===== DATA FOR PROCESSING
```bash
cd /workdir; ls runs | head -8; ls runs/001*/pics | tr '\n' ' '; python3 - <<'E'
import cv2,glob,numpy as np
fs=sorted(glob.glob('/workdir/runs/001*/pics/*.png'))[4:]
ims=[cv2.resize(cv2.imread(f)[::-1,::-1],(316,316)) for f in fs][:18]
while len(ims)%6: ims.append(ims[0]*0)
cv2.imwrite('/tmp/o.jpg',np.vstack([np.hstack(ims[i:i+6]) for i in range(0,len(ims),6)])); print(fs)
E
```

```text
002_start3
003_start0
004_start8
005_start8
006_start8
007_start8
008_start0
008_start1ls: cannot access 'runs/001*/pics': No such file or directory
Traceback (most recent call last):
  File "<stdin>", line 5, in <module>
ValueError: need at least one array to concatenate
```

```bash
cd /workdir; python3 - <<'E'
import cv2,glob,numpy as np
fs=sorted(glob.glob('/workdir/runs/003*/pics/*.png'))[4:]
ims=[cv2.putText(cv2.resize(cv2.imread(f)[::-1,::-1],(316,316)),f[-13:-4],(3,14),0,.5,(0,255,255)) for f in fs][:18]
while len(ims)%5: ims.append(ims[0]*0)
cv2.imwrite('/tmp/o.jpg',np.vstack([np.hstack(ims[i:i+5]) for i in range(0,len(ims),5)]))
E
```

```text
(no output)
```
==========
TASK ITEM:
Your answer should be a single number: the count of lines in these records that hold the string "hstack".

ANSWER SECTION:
2